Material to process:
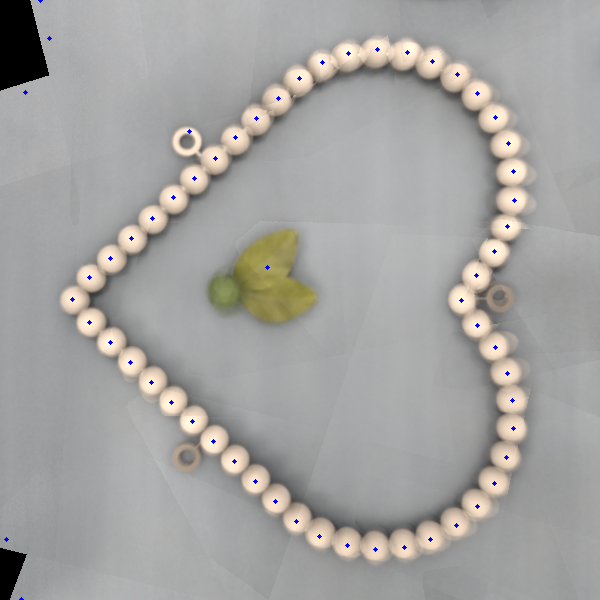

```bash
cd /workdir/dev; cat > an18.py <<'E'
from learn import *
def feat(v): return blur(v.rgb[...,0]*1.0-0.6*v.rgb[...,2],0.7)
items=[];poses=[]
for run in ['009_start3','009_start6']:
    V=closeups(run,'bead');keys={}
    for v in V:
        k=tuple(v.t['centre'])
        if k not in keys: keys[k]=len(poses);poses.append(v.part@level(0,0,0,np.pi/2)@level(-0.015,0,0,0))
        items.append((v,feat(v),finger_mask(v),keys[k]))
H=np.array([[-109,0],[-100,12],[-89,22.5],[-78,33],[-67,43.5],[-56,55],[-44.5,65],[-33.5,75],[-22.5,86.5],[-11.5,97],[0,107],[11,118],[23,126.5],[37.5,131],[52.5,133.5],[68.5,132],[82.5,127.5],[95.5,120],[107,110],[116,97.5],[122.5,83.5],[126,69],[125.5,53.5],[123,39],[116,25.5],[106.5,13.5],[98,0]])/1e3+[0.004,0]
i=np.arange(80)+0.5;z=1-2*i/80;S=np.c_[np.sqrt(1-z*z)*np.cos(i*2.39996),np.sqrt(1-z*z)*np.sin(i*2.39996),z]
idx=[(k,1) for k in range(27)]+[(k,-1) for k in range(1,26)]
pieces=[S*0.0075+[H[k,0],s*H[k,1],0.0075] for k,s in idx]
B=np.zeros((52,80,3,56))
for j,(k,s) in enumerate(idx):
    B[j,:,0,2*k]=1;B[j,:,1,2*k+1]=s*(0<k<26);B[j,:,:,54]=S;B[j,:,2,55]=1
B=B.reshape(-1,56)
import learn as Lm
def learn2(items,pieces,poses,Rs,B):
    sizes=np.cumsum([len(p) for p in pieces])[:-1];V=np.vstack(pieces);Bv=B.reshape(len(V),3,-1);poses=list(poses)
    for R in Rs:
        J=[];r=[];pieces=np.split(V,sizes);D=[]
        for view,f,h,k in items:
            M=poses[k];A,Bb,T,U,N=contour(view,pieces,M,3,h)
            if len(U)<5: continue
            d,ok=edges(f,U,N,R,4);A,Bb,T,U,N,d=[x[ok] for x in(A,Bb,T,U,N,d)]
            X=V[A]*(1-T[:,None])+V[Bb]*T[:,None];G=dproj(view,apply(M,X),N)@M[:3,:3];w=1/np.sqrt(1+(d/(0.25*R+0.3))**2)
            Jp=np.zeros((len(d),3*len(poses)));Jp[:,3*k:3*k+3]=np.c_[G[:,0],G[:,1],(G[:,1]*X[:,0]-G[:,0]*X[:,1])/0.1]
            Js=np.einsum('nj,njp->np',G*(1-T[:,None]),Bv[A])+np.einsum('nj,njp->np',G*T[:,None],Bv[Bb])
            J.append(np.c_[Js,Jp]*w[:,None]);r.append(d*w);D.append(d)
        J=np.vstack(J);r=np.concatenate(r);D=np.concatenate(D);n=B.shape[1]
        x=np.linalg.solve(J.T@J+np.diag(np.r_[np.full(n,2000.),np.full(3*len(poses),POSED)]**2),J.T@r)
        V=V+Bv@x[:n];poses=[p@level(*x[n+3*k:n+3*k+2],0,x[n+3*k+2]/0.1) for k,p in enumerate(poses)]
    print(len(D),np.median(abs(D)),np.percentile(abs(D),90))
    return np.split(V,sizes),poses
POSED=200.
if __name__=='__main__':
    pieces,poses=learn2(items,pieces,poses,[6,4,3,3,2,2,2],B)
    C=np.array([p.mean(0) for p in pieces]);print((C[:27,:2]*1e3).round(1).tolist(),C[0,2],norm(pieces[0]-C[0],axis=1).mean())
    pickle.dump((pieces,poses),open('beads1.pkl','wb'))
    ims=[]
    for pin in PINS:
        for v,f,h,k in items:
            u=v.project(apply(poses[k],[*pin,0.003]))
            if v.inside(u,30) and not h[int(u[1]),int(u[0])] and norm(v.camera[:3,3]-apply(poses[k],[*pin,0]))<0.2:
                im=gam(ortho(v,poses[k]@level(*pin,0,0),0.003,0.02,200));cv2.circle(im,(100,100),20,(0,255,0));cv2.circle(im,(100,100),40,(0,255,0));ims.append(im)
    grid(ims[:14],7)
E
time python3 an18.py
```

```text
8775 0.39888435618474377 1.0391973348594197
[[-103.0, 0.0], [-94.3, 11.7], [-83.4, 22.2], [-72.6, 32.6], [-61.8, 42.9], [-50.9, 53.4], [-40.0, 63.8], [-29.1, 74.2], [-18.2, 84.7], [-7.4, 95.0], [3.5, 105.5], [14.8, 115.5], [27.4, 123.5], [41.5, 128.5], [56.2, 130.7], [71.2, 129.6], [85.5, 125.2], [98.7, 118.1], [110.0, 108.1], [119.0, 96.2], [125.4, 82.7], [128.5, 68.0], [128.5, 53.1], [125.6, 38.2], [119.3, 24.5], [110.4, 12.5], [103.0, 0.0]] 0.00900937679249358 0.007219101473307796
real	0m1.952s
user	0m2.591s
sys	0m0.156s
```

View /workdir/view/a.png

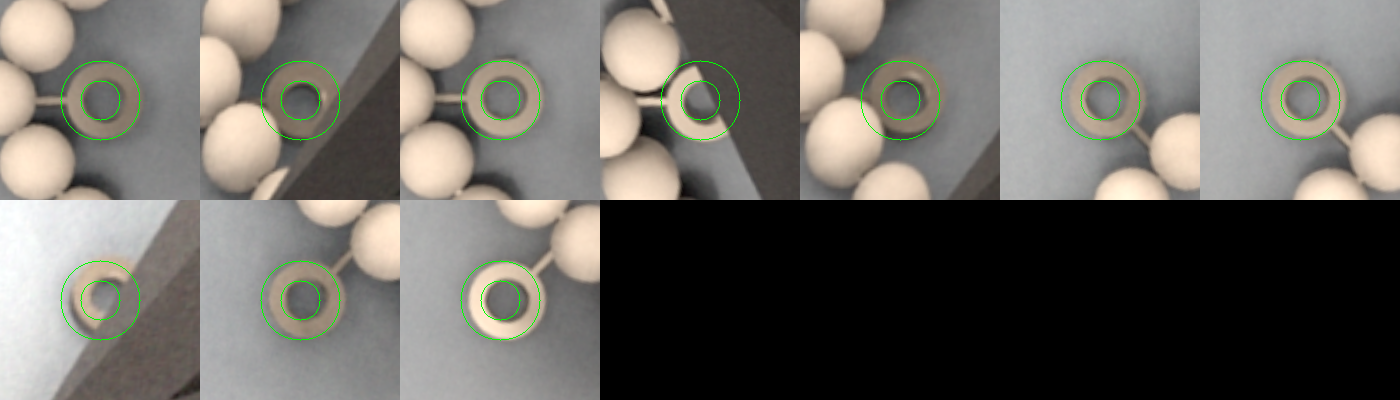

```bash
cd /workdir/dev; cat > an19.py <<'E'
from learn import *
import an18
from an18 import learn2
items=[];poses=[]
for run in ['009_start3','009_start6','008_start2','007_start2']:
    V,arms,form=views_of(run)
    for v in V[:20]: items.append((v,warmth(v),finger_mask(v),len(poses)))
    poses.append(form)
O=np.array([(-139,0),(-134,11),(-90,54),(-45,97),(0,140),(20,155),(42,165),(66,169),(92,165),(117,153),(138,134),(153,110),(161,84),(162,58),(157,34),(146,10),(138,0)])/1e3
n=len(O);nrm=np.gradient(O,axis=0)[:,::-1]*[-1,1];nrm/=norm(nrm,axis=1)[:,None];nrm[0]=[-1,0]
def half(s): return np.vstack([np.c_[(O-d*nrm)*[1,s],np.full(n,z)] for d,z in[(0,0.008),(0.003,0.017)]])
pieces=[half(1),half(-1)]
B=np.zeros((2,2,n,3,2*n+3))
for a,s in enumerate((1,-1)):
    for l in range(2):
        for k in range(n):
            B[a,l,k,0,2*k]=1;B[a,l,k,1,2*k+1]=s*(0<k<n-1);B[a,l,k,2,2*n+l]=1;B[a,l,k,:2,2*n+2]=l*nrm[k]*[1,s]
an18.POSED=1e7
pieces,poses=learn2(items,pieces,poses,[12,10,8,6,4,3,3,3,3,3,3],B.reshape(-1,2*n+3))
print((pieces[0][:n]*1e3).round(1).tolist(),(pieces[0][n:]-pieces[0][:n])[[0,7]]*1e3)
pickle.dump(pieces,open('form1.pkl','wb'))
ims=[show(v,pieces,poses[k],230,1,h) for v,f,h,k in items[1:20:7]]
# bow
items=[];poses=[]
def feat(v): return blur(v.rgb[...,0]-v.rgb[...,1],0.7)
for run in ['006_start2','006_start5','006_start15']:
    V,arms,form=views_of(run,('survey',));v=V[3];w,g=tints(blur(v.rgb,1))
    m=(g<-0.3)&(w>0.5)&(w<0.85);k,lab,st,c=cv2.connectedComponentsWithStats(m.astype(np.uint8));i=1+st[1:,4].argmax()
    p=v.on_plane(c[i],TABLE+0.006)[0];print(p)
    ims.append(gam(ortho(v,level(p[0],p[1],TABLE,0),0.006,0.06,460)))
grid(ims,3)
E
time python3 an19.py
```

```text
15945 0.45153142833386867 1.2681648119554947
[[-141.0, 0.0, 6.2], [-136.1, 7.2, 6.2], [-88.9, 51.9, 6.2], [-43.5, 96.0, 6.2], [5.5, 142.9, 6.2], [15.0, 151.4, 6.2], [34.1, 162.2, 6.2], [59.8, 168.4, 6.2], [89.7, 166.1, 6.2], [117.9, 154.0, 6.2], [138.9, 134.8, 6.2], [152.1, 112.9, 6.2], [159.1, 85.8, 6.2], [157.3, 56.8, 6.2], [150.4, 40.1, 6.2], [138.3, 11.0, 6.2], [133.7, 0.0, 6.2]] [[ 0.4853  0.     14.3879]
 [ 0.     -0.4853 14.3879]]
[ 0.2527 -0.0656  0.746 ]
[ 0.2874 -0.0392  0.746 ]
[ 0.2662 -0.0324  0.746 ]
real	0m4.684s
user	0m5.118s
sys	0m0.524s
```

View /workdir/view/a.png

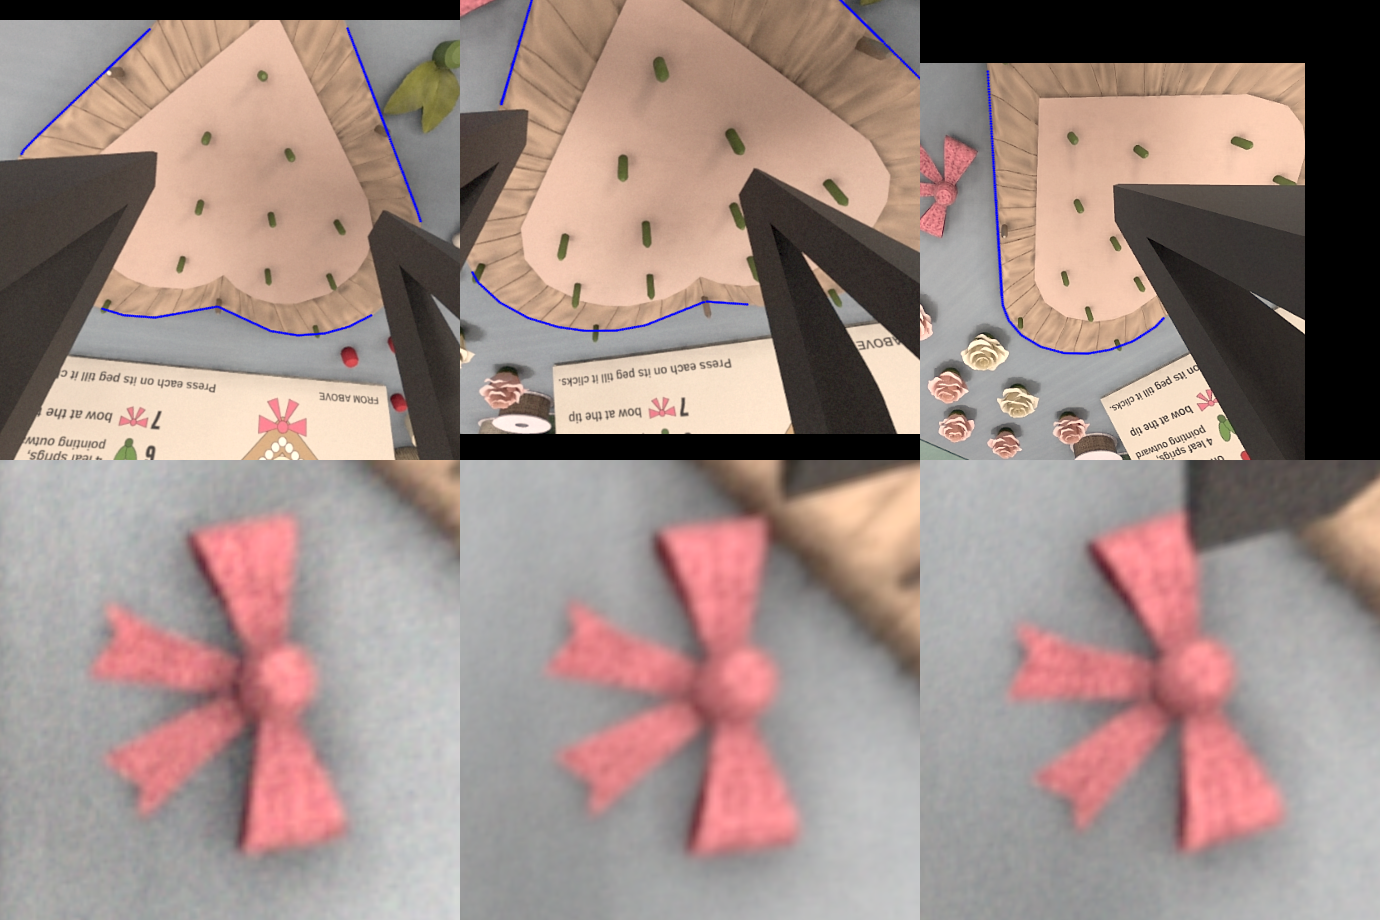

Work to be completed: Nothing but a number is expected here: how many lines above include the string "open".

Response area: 2